The next step is to isolate what factors you could have controlled internally and what factors you couldn’t have controlled. A cliché in sports for teams that lose is, “Well, they left it all out on the field. It just wasn’t their day.”  
Marketing and sales do not guarantee results. The goal should be to leave it all out on the field.  Control absolutely everything that you can control and then let fate sort it out.  

  1. What are the different reasons we didn’t succeed?

Within things we can control, there are inevitably reasons why you definitely didn’t succeed, why you probably didn’t succeed, and why you possibly didn’t succeed. Categorizing the reasons this way helps you assign priority and decide what to fix first.

  1. What was clearly a mistake?

Within the three categories in no. 3, each of the reasons you didn’t succeed typically falls into one of four buckets:

  • People problems. One or more people involved in the customer acquisition process are the direct (or indirect) cause for the strategy to misfire.

  • Process problems. Certain internal processes within the company create inefficiency, increase complexity, or are redundant.

  • Data problems. There is a data quality issue that undermines the ability to report accurately and to draw business insights from data.

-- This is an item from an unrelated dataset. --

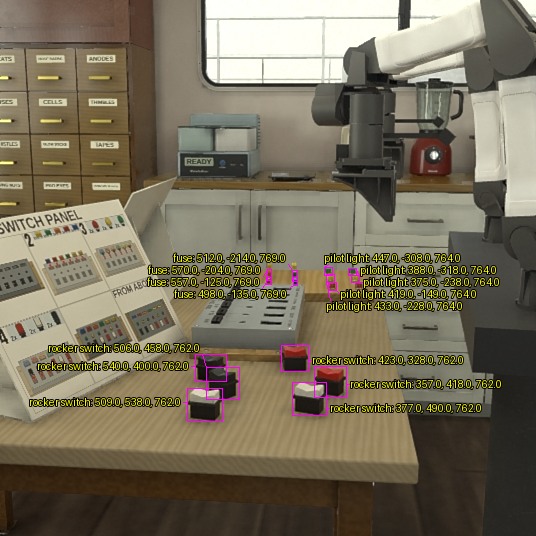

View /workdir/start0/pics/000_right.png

  • Systems problems. The technology needed for business success is not present, out-of-date, not scalable, or otherwise not positioned to add value.

Of the four types of problems, the people problem is the most difficult and stressful to solve, because, ultimately, companies need to position people to succeed. To do that and be able to hold people accountable, a company has to eliminate process, data, and system problems first.
The Inability to Measure
Inability to measure is at the root of failed customer acquisition and retention strategies.
In today’s hyper-competitive marketplace, no company can dominate or lead without accurate data measurement. Successful businesses are successful because they leverage data and adjust their strategies to the type of customer they want to win.
Setting people problems aside, let’s take a look at how the inability to measure applies to each of the other three types of problems:

Process Problems. While most companies are doing their best to integrate marketing and sales activities through technology, it is not uncommon for separate “sales” and “marketing” silos to exist within the organization. Consequently, marketers are not able to understand how the sales process runs across different customer types, personas, industries, and so forth.
Data Problems. The constant rise in cost per acquisition is causing marketers to focus on lead quality. Nowadays, success requires knowing how a lead behaves past the form fill, how it reacts to nurturing, and how well the sales organization converts that lead to a customer. Without accurate data about how leads behave at each step of the sales funnel, it’s impossible to know which leads are the most valuable.
Systems problems. Some companies have integrated the sales and marketing functions but haven’t configured them to report on bottom-line business metrics. This creates a blind spot in reporting where it’s easy to access the number of initial sales but very difficult, if not impossible, to calculate the lifetime value. Measuring the true business impact of sales and marketing becomes a challenge.
Gain Consensus
What all this means is that the reasons behind failed customer acquisition strategies start with the inability to measure. And the ability to measure requires complete consensus on what is important for the organization and why. Most companies’ interdepartmental goals may align, but the silo mentality makes it incredibly difficult to assemble the integrated mosaic.  It’s time to break down those barriers, gain alignment, and collaboratively decide on what to measure. Only then can you evaluate the level of success or failure of your sales and marketing efforts.

Change is inevitable. Progress is a choice.
Let’s get started today.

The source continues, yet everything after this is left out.